The quality of evidence in this NMA was moderate to low. The latter is more evident in the short evaluation time and small sample size. Therefore, primary studies should be multicentre with great samples and longer follow-ups. In addition, studies to evaluate the longevity of restorations should follow guidelines to standardize outcome reports to improve future comparisons.
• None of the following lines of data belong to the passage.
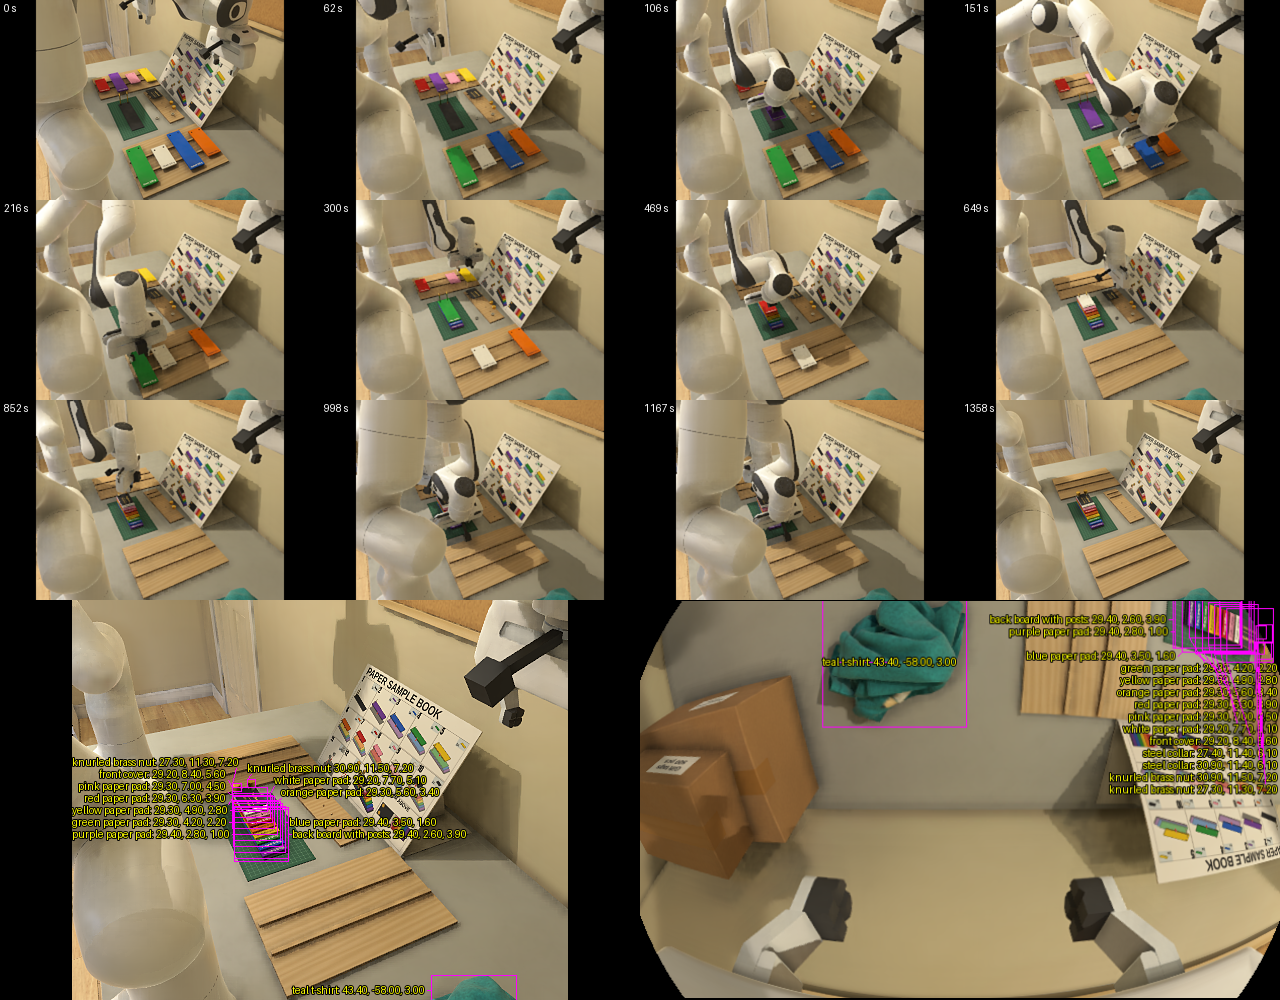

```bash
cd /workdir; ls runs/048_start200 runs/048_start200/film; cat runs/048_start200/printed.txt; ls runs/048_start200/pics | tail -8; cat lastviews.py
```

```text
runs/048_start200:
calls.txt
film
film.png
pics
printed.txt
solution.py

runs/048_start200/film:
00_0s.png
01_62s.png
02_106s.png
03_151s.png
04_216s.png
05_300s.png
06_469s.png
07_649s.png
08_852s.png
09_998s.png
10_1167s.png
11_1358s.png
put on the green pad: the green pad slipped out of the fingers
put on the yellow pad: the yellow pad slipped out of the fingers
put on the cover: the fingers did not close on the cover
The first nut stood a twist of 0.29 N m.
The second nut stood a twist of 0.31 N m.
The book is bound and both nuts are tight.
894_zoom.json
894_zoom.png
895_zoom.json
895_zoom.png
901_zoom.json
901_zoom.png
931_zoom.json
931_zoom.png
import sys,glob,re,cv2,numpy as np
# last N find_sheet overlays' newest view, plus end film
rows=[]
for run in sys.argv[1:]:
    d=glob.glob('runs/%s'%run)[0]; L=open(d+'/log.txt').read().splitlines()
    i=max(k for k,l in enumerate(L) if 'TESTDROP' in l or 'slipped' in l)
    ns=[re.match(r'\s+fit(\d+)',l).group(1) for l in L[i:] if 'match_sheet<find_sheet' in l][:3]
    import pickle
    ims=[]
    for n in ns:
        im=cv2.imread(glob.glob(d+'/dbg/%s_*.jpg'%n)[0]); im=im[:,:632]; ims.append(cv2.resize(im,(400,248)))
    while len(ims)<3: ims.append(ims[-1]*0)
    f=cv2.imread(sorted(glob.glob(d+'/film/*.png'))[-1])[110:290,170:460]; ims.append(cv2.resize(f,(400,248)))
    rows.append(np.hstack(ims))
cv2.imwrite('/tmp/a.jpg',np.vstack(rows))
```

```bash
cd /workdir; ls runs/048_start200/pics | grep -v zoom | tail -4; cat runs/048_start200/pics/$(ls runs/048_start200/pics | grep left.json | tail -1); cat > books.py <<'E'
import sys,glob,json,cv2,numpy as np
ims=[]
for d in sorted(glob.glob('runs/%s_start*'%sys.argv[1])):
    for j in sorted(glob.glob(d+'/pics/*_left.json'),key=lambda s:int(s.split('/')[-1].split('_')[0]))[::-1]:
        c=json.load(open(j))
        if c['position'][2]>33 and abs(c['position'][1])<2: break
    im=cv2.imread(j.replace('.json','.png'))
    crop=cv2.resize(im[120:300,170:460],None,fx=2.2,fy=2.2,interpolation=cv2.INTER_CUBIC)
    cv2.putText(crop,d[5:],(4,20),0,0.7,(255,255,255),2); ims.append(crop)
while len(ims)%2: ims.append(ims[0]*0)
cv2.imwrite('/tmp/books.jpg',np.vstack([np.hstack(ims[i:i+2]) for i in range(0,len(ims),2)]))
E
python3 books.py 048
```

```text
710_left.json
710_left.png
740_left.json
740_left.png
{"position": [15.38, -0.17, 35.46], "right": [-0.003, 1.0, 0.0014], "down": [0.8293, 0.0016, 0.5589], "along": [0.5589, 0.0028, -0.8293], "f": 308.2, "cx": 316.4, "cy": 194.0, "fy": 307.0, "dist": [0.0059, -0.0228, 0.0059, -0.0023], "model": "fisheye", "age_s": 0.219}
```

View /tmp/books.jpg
Although there has been a large investment in the marketing of new products to control the DEM-REM process, preventing DEM and/or promoting REM, the restorative treatment alone does not control caries disease. It is necessary to identify the unbalanced risk factor exhibited by the patient and carry out an individualized control. However, the restorative material can be one more resource to be used in patients who are at high risk of dental caries.

Conclusion

The authors concluded that there is a difference between the bioactive restorative materials to be indicated for SC control, with the GIC being the most effective in permanent teeth and the RMGIC showing the best performance, in this regard, for the restoration of deciduous teeth. The other evaluated bioactive restorative materials did not show superiority when compared to conventional materials (amalgam and resin composite), especially in the permanent dentition.